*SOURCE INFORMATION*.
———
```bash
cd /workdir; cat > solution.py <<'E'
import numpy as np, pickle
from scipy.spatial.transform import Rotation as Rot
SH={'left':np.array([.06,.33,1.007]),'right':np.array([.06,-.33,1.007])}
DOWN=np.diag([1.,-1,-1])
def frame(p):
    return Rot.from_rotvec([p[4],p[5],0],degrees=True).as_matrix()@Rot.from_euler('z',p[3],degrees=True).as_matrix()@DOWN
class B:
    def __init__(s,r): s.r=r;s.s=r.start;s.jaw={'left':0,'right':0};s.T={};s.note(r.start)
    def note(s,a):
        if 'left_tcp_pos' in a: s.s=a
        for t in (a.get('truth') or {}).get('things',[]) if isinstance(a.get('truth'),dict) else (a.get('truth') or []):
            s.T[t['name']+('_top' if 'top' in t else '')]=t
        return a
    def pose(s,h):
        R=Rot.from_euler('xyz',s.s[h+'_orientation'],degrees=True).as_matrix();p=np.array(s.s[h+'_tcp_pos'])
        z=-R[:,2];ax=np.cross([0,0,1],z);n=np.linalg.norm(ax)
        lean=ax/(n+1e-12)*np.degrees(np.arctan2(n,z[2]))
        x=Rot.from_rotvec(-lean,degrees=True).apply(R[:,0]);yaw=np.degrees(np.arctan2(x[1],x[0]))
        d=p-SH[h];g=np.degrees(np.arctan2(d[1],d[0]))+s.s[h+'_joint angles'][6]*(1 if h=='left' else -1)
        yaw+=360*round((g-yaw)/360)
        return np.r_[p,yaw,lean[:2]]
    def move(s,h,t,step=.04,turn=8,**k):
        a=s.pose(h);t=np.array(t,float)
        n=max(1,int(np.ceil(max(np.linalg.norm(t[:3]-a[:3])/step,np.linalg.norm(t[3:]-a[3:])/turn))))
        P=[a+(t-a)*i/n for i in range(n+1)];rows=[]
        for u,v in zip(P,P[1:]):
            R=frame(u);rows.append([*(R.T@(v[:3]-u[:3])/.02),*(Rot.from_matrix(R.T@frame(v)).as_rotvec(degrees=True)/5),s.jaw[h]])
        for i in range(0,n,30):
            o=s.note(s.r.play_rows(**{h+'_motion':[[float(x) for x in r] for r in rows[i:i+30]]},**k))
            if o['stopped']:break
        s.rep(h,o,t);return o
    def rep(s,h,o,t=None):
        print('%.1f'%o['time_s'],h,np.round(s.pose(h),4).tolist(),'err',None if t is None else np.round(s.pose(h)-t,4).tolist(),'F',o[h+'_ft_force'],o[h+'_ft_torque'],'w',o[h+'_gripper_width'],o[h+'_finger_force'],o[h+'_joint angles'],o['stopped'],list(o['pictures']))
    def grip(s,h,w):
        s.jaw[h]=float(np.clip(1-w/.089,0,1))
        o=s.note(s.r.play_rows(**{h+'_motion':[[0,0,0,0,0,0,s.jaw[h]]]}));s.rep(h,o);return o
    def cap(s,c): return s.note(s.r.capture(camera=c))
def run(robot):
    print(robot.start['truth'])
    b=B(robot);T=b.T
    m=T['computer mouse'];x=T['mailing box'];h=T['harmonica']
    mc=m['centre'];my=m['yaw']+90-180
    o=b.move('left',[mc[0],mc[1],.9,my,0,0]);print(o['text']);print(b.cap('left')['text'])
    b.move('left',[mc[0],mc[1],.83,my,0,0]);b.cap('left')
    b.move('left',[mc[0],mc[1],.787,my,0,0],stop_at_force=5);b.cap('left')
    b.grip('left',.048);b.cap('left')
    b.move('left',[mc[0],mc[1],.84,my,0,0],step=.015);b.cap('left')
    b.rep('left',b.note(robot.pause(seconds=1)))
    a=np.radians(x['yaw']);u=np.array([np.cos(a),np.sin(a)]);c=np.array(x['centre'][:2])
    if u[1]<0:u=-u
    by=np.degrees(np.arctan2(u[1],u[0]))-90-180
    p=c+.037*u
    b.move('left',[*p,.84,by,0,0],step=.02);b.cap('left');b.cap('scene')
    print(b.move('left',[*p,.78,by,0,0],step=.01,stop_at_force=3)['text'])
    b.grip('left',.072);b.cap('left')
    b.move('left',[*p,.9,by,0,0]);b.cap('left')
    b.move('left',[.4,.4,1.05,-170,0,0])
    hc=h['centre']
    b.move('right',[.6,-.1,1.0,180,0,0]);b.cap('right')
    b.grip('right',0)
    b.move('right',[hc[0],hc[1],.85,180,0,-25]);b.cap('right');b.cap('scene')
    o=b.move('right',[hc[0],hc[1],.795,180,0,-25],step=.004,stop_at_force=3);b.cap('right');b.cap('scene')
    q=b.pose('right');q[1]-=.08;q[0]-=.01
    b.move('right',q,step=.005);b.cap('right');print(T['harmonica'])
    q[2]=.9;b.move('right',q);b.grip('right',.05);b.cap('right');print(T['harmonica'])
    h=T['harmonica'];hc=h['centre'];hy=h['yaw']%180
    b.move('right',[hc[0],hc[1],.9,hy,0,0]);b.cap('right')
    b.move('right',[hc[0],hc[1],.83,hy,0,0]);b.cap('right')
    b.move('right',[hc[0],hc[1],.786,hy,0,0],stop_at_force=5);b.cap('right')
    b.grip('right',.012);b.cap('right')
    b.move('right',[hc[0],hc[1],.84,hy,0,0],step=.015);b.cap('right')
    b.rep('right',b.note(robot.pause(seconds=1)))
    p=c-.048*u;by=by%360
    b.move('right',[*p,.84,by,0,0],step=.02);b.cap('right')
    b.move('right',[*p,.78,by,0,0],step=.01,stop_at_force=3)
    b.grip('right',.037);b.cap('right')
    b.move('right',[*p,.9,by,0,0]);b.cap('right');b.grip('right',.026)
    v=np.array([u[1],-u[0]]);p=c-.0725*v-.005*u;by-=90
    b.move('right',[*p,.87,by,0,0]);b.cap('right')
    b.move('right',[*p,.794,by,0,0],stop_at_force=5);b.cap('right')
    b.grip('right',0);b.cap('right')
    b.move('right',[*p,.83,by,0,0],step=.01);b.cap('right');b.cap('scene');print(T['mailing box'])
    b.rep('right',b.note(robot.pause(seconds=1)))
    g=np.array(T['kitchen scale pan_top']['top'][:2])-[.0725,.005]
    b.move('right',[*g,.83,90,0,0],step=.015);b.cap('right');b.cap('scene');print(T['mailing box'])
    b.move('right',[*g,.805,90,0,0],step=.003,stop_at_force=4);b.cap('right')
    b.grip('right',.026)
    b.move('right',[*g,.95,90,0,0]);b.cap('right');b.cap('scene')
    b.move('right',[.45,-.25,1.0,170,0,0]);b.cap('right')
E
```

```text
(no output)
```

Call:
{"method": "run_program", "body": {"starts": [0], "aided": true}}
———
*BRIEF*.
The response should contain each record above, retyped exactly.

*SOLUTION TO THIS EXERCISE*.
```bash
cd /workdir; cat > solution.py <<'E'
import numpy as np, pickle
from scipy.spatial.transform import Rotation as Rot
SH={'left':np.array([.06,.33,1.007]),'right':np.array([.06,-.33,1.007])}
DOWN=np.diag([1.,-1,-1])
def frame(p):
    return Rot.from_rotvec([p[4],p[5],0],degrees=True).as_matrix()@Rot.from_euler('z',p[3],degrees=True).as_matrix()@DOWN
class B:
    def __init__(s,r): s.r=r;s.s=r.start;s.jaw={'left':0,'right':0};s.T={};s.note(r.start)
    def note(s,a):
        if 'left_tcp_pos' in a: s.s=a
        for t in (a.get('truth') or {}).get('things',[]) if isinstance(a.get('truth'),dict) else (a.get('truth') or []):
            s.T[t['name']+('_top' if 'top' in t else '')]=t
        return a
    def pose(s,h):
        R=Rot.from_euler('xyz',s.s[h+'_orientation'],degrees=True).as_matrix();p=np.array(s.s[h+'_tcp_pos'])
        z=-R[:,2];ax=np.cross([0,0,1],z);n=np.linalg.norm(ax)
        lean=ax/(n+1e-12)*np.degrees(np.arctan2(n,z[2]))
        x=Rot.from_rotvec(-lean,degrees=True).apply(R[:,0]);yaw=np.degrees(np.arctan2(x[1],x[0]))
        d=p-SH[h];g=np.degrees(np.arctan2(d[1],d[0]))+s.s[h+'_joint angles'][6]*(1 if h=='left' else -1)
        yaw+=360*round((g-yaw)/360)
        return np.r_[p,yaw,lean[:2]]
    def move(s,h,t,step=.04,turn=8,**k):
        a=s.pose(h);t=np.array(t,float)
        n=max(1,int(np.ceil(max(np.linalg.norm(t[:3]-a[:3])/step,np.linalg.norm(t[3:]-a[3:])/turn))))
        P=[a+(t-a)*i/n for i in range(n+1)];rows=[]
        for u,v in zip(P,P[1:]):
            R=frame(u);rows.append([*(R.T@(v[:3]-u[:3])/.02),*(Rot.from_matrix(R.T@frame(v)).as_rotvec(degrees=True)/5),s.jaw[h]])
        for i in range(0,n,30):
            o=s.note(s.r.play_rows(**{h+'_motion':[[float(x) for x in r] for r in rows[i:i+30]]},**k))
            if o['stopped']:break
        s.rep(h,o,t);return o
    def rep(s,h,o,t=None):
        print('%.1f'%o['time_s'],h,np.round(s.pose(h),4).tolist(),'err',None if t is None else np.round(s.pose(h)-t,4).tolist(),'F',o[h+'_ft_force'],o[h+'_ft_torque'],'w',o[h+'_gripper_width'],o[h+'_finger_force'],o[h+'_joint angles'],o['stopped'],list(o['pictures']))
    def grip(s,h,w):
        s.jaw[h]=float(np.clip(1-w/.089,0,1))
        o=s.note(s.r.play_rows(**{h+'_motion':[[0,0,0,0,0,0,s.jaw[h]]]}));s.rep(h,o);return o
    def cap(s,c): return s.note(s.r.capture(camera=c))
def run(robot):
    print(robot.start['truth'])
    b=B(robot);T=b.T
    m=T['computer mouse'];x=T['mailing box'];h=T['harmonica']
    mc=m['centre'];my=m['yaw']+90-180
    o=b.move('left',[mc[0],mc[1],.9,my,0,0]);print(o['text']);print(b.cap('left')['text'])
    b.move('left',[mc[0],mc[1],.83,my,0,0]);b.cap('left')
    b.move('left',[mc[0],mc[1],.787,my,0,0],stop_at_force=5);b.cap('left')
    b.grip('left',.048);b.cap('left')
    b.move('left',[mc[0],mc[1],.84,my,0,0],step=.015);b.cap('left')
    b.rep('left',b.note(robot.pause(seconds=1)))
    a=np.radians(x['yaw']);u=np.array([np.cos(a),np.sin(a)]);c=np.array(x['centre'][:2])
    if u[1]<0:u=-u
    by=np.degrees(np.arctan2(u[1],u[0]))-90-180
    p=c+.037*u
    b.move('left',[*p,.84,by,0,0],step=.02);b.cap('left');b.cap('scene')
    print(b.move('left',[*p,.78,by,0,0],step=.01,stop_at_force=3)['text'])
    b.grip('left',.072);b.cap('left')
    b.move('left',[*p,.9,by,0,0]);b.cap('left')
    b.move('left',[.4,.4,1.05,-170,0,0])
    hc=h['centre']
    b.move('right',[.6,-.1,1.0,180,0,0]);b.cap('right')
    b.grip('right',0)
    b.move('right',[hc[0],hc[1],.85,180,0,-25]);b.cap('right');b.cap('scene')
    o=b.move('right',[hc[0],hc[1],.795,180,0,-25],step=.004,stop_at_force=3);b.cap('right');b.cap('scene')
    q=b.pose('right');q[1]-=.08;q[0]-=.01
    b.move('right',q,step=.005);b.cap('right');print(T['harmonica'])
    q[2]=.9;b.move('right',q);b.grip('right',.05);b.cap('right');print(T['harmonica'])
    h=T['harmonica'];hc=h['centre'];hy=h['yaw']%180
    b.move('right',[hc[0],hc[1],.9,hy,0,0]);b.cap('right')
    b.move('right',[hc[0],hc[1],.83,hy,0,0]);b.cap('right')
    b.move('right',[hc[0],hc[1],.786,hy,0,0],stop_at_force=5);b.cap('right')
    b.grip('right',.012);b.cap('right')
    b.move('right',[hc[0],hc[1],.84,hy,0,0],step=.015);b.cap('right')
    b.rep('right',b.note(robot.pause(seconds=1)))
    p=c-.048*u;by=by%360
    b.move('right',[*p,.84,by,0,0],step=.02);b.cap('right')
    b.move('right',[*p,.78,by,0,0],step=.01,stop_at_force=3)
    b.grip('right',.037);b.cap('right')
    b.move('right',[*p,.9,by,0,0]);b.cap('right');b.grip('right',.026)
    v=np.array([u[1],-u[0]]);p=c-.0725*v-.005*u;by-=90
    b.move('right',[*p,.87,by,0,0]);b.cap('right')
    b.move('right',[*p,.794,by,0,0],stop_at_force=5);b.cap('right')
    b.grip('right',0);b.cap('right')
    b.move('right',[*p,.83,by,0,0],step=.01);b.cap('right');b.cap('scene');print(T['mailing box'])
    b.rep('right',b.note(robot.pause(seconds=1)))
    g=np.array(T['kitchen scale pan_top']['top'][:2])-[.0725,.005]
    b.move('right',[*g,.83,90,0,0],step=.015);b.cap('right');b.cap('scene');print(T['mailing box'])
    b.move('right',[*g,.805,90,0,0],step=.003,stop_at_force=4);b.cap('right')
    b.grip('right',.026)
    b.move('right',[*g,.95,90,0,0]);b.cap('right');b.cap('scene')
    b.move('right',[.45,-.25,1.0,170,0,0]);b.cap('right')
E
```

```text
(no output)
```

Call:
{"method": "run_program", "body": {"starts": [0], "aided": true}}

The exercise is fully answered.